Czad (tlenek węgla) nazywany jest cichym zabójcą, zastanawiacie się pewnie skąd taka nazwa? Zawdzięcza ją swoim tajemniczym właściwościom, a mianowicie tym, że jest nie widoczny, nie ma  zapachu i nie ma smaku. Co roku z powodu zatrucia umiera ponad sto osób a ok. dwóch tysięcy ulega podtruciu.

Dlaczego jest tak niebezpieczny i skąd się bierze? Już wyjaśniam. Tlenek węgla, bo tak brzmi jego nazwa chemiczna wydobywa się ze źle użytkowanych bądź wadliwych urządzeń grzewczych oraz przewodów kominowych i wentylacyjnych głownie w okresie jesienno- zimowym. Jest to gaz silnie trujący i jak wcześniej wspomniałem bezbarwny i bezwonny oraz nieco lżejszy od powietrza co powoduje, że łatwo się z nim miesza a co za tym idzie łatwo się rozprzestrzenia w naszych mieszkaniach. Dlatego tak ważne jest aby przed sezonem grzewczym dokonać przeglądu instalacji a najlepiej zabezpieczyć się dodatkowo w czujnik wykrywający tlenek węgla w powietrzu.

Tlenek węgla powstaje w wyniku niepełnego spalania materiałów palnych w naszych instalacjach grzewczych m.in. węgla, gazu, drewna, oleju, benzyny, nafty, ropy czy propanu spowodowanego brakiem odpowiedniej ilości tlenu, niezbędnego do całkowitego procesu spalania. Powodem może być brak dopływu świeżego powietrza przez zakrycie kratek wentylacyjnych, zanieczyszczenie, zużycie lub złą regulację palnika gazowego, a także zbyt wczesne zamknięcie pieca lub kuchenki.

Do zatrucia organizmu dochodzi poprzez układ oddechowy, a w dalszej kolejności czad jest wchłaniany do krwioobiegu. Tlenek węgla w układzie oddechowym wiąże się z hemoglobiną szybciej niż tlen, przez co tlen nie dociera do organizmu. Jest to poważne zagrożenie dla zdrowia a nawet życia człowieka ponieważ nieprawidłowe rozprowadzenie tlenu we krwi doprowadza do uszkodzenia mózgu a także innych narządów wewnętrznych, nieodwracalne uszkodzenie ośrodkowego układu nerwowego przez ostre zatrucie doprowadza do niewydolności wieńcowej a w konsekwencji do śmierci.
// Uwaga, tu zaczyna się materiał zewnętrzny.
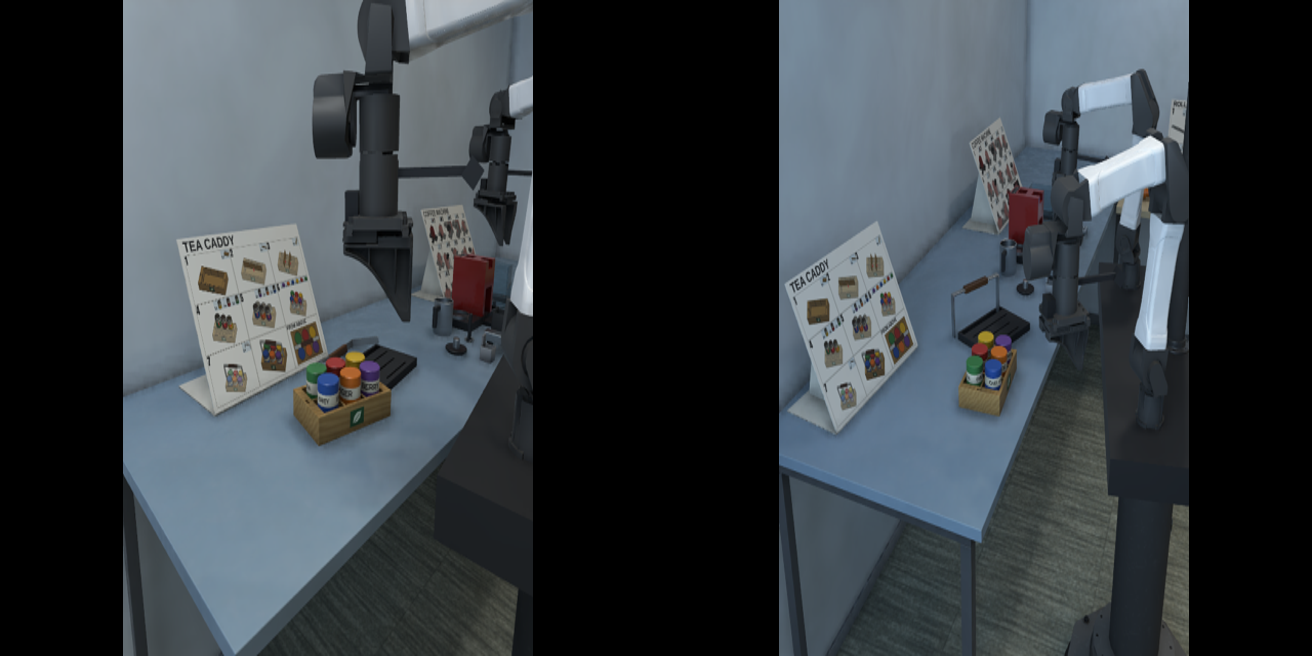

Charakterystyczne objawy, które mogą świadczyć o podtruciu tą substancją to: ból i zawroty głowy, duszność, senność, nudności, wymioty, osłabienie, przyspieszenie czynności serca, przyspieszony i nieregularny oddech. Zaburzenia orientacji i zdolności oceny zagrożenia a także osłabienie i znużenie powodują że osoba zaczadzona jest bierna i nie ucieka z miejsca zagrożenia a w konsekwencji traci przytomność. Dlatego jeśli nikt nie zareaguje w porę – umiera.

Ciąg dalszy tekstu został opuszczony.